デスクをバンバン叩きながら容赦なくまくしたてるMAX音量の怒鳴りが、部屋中で反響してキンキン言っている…
耳が壊れる――と思いっきり塞いでみるが、響く音は手加減してはくれず……


ムキになってモニターに声を張り上げるベジータだが、かき消すほどのブルマの怒鳴りに眉をしかめるしかなくなる……


(……何なんだこの女)


騒音に顔を歪めてバーダックが立ち上がり、両耳に指を突っ込む。
やれやれと思いつつ、久しぶりに見る王子の慌てぶりに苦笑いする。


(いい加減耳がいてぇんだが……俺の声は届かねぇだろーなぁ)


モニター越しに睨み合っている両者を見比べて溜め息をもらした。
肩を竦めるようにして、おもむろにコントロールパネルに歩み寄り、重力オフのスイッチを押す。

照明が揺れ低い振動と共に身体が軽くなった。
赤く淡い色を放っていたライトは通常の輝きに戻り、一度瞬きをしたベジータは振り返ってバーダックを睨む。
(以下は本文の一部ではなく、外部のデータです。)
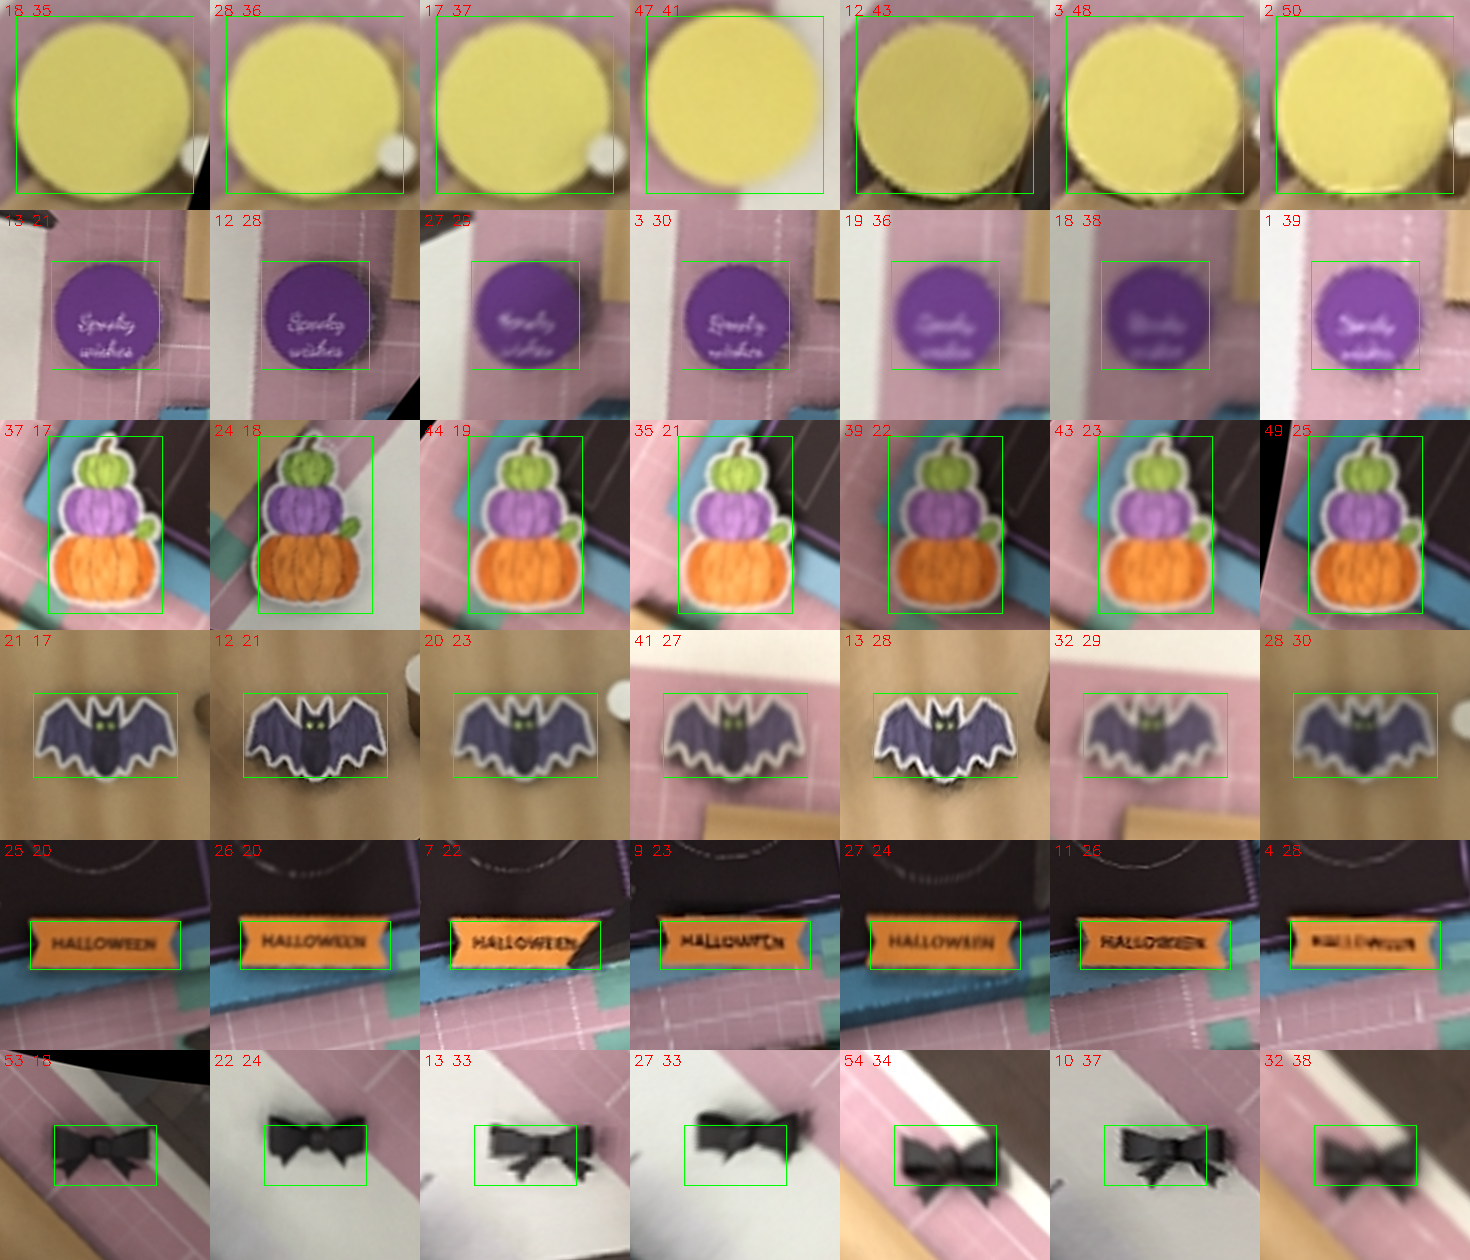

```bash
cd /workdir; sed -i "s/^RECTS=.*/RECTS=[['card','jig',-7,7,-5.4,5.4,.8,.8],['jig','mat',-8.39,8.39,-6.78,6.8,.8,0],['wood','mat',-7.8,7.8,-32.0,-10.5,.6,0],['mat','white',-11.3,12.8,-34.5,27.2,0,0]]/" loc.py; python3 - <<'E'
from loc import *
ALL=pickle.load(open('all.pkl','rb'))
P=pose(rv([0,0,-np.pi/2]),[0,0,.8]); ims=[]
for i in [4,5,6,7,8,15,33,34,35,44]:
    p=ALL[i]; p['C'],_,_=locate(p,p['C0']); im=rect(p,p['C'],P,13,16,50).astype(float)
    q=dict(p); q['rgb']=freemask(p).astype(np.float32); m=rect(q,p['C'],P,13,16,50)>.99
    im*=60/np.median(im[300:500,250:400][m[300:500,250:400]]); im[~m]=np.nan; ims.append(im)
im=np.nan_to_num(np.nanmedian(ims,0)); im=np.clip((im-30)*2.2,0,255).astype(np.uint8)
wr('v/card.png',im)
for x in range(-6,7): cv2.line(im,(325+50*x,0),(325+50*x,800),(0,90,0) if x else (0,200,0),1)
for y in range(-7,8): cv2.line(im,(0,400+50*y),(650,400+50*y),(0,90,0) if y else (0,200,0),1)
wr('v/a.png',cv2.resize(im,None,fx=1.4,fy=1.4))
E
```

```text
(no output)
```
フンっと鼻を鳴らしてその視線を交わし、腕組みをしてモニターに向かった。

ベジータに並んで立ちマジマジとブルマを眺め始める―――

それに気付いた彼女も、まだ文句言いたげな口元を戻し少し首をかしげた。

あら?と思う。
目の前には自分のよく知ってる孫悟空……
しかし見れば見るほど違和感がある。

醸し出す天真爛漫な――思わずつられて笑顔になってしまうような――そんな雰囲気を感じない。
まるで威嚇されてるような…蛇に睨まれた蛙の気分にさせられてる感じだ。

何より跳ねた髪や顔は同じだが、『彼』には頬に目立つ傷がある。

思わず凝視してしまった『彼』の口角が僅かに上がったのを、訝しげに思った。